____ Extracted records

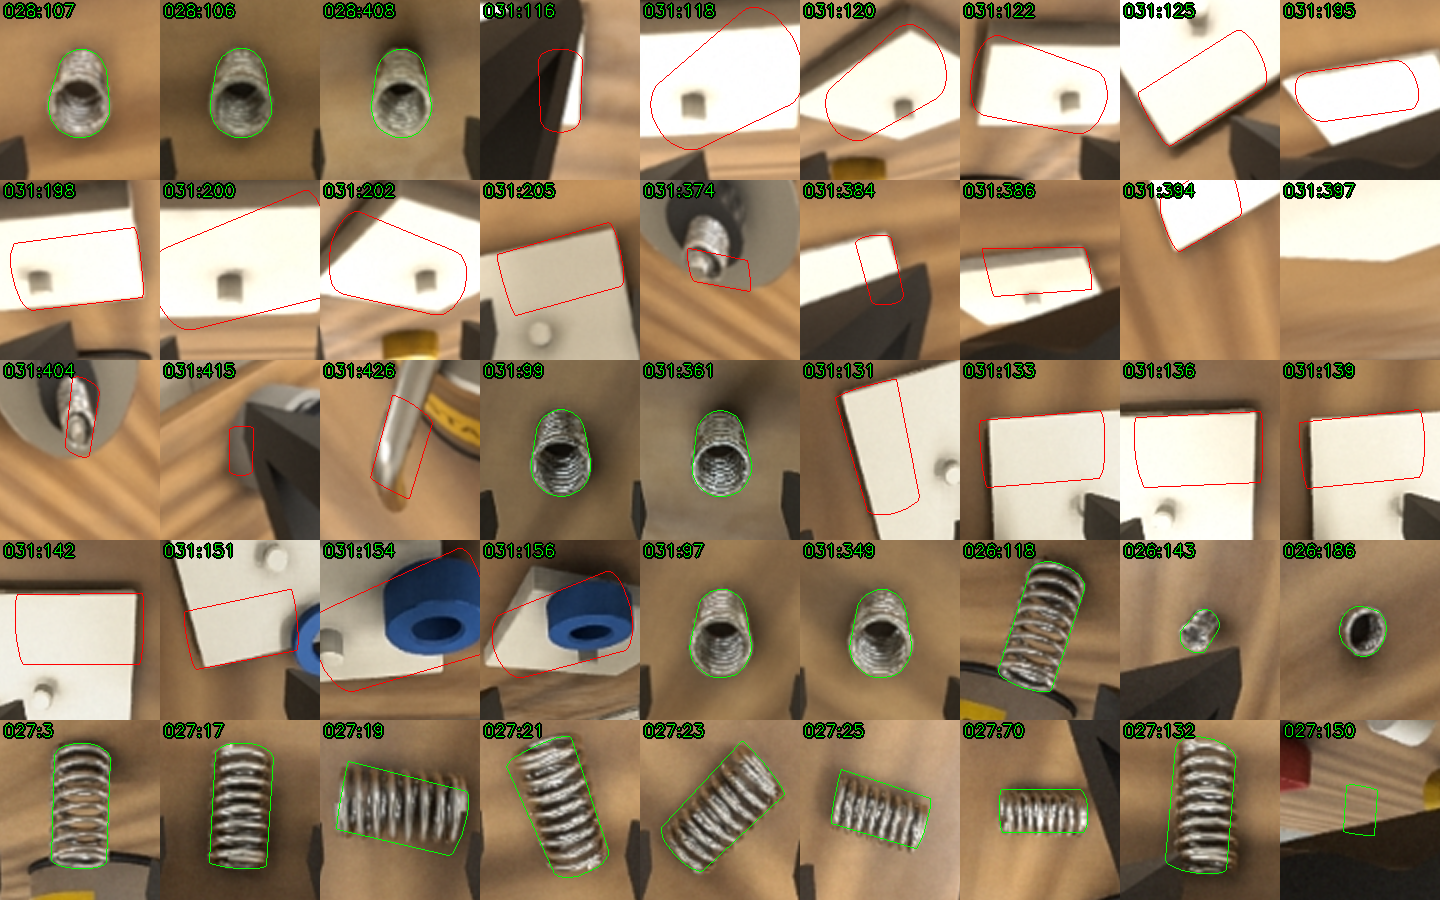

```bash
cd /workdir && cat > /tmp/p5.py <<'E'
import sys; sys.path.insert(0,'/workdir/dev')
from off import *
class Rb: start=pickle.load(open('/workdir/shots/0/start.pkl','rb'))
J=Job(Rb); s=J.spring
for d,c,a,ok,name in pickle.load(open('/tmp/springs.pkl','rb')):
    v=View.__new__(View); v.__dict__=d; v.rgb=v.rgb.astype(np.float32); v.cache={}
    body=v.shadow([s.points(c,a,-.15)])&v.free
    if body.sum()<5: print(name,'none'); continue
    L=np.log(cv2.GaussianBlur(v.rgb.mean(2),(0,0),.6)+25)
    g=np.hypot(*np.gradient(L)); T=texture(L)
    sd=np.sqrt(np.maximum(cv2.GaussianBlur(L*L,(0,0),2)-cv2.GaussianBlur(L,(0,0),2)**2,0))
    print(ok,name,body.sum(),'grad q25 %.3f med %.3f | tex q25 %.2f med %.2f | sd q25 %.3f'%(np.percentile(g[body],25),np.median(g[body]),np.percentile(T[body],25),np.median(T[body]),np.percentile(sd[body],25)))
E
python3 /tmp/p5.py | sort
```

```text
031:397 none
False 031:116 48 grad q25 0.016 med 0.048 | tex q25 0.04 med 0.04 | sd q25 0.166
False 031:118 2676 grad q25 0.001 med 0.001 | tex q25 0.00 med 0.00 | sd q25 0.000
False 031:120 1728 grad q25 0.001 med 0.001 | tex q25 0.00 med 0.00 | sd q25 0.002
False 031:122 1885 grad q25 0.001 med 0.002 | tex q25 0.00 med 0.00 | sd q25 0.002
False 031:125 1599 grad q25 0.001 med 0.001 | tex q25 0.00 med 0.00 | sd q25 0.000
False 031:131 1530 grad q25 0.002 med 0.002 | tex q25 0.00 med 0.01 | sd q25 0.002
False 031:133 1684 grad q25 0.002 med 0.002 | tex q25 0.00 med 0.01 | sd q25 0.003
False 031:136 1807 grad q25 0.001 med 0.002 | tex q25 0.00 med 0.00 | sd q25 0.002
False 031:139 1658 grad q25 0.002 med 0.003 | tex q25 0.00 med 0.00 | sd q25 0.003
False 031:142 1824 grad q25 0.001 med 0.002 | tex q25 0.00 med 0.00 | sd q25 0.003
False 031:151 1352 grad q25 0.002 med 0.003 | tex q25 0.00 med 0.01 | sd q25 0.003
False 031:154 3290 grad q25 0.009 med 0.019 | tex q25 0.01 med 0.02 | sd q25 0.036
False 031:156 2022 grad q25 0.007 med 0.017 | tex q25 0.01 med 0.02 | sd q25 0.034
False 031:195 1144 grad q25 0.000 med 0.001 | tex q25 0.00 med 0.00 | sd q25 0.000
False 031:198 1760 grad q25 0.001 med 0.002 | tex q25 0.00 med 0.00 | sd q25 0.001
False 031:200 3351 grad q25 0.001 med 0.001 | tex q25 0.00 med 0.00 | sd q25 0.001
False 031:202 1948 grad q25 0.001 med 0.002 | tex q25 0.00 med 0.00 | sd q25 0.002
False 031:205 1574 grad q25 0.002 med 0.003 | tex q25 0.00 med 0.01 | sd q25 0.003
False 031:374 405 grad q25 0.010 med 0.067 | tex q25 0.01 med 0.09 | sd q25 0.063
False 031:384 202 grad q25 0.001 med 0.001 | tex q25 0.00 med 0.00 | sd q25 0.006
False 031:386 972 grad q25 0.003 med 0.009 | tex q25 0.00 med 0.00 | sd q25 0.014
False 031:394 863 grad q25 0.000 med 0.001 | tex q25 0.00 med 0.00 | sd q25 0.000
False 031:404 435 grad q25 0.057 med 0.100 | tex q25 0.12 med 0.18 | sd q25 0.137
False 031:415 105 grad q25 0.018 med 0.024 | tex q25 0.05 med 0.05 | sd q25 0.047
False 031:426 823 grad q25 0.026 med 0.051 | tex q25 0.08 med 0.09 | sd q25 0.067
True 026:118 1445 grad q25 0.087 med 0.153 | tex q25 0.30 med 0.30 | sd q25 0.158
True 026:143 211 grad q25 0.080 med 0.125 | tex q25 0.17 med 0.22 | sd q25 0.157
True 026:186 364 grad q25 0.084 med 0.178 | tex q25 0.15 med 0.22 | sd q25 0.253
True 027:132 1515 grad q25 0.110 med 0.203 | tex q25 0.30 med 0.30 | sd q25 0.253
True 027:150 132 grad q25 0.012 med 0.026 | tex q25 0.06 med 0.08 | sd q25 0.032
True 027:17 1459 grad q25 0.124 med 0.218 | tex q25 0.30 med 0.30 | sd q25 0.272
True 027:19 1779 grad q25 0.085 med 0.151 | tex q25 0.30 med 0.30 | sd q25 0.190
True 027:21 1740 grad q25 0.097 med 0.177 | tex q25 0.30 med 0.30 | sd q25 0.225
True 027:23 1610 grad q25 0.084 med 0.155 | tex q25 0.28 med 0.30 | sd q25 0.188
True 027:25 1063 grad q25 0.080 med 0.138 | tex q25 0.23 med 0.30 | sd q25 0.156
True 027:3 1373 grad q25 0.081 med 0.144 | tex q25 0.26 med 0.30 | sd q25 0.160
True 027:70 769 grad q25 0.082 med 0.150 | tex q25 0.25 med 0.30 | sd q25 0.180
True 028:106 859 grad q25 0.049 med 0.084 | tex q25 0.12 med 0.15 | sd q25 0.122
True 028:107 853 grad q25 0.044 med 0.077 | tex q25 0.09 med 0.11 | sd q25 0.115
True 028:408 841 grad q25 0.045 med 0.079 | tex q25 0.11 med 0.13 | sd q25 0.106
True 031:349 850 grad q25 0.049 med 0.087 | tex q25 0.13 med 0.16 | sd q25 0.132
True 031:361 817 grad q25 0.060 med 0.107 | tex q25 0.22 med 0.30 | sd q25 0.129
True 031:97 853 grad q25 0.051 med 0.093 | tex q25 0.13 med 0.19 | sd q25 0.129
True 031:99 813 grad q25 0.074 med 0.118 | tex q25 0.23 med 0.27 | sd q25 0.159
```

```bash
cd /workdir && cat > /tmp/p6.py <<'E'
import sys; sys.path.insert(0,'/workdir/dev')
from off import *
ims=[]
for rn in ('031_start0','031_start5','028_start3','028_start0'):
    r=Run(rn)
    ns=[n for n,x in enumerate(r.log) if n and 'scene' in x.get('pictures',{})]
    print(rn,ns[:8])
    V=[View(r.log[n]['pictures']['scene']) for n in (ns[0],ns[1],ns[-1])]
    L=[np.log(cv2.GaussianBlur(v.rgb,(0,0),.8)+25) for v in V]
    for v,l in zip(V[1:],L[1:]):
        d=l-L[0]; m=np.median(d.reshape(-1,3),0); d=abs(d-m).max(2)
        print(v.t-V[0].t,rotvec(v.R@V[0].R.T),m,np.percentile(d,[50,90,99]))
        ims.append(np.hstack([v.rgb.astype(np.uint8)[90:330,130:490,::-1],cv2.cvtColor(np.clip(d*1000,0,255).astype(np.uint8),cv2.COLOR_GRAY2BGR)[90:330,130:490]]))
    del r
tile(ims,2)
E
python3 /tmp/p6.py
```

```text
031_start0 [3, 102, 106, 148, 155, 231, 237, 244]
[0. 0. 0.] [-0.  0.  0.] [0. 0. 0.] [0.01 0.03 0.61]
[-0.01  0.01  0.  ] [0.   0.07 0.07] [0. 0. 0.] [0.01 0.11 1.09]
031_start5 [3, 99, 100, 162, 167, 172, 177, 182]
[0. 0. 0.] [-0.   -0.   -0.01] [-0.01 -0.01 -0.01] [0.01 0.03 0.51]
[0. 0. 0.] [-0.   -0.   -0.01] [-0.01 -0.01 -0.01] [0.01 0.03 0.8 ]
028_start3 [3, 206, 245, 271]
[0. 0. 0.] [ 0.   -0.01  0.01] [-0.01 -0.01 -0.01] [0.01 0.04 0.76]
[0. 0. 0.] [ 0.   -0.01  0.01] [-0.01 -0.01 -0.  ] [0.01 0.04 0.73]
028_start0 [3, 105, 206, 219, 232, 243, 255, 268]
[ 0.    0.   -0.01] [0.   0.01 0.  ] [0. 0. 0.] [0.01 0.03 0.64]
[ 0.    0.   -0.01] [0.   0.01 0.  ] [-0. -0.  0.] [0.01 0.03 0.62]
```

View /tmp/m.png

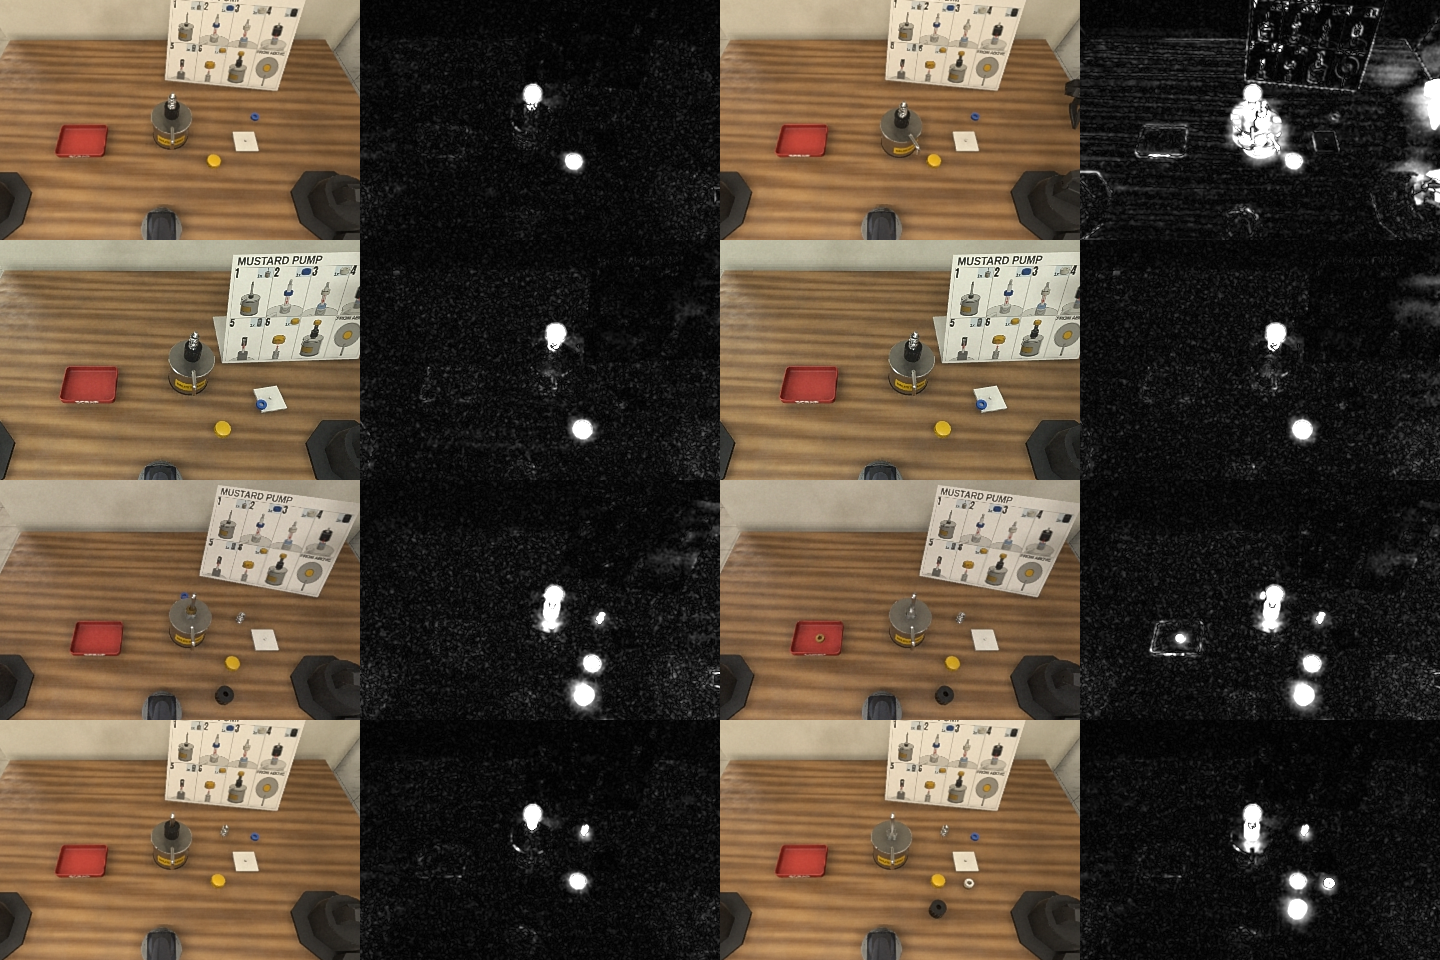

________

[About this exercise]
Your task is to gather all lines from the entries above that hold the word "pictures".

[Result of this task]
    ns=[n for n,x in enumerate(r.log) if n and 'scene' in x.get('pictures',{})]
    V=[View(r.log[n]['pictures']['scene']) for n in (ns[0],ns[1],ns[-1])]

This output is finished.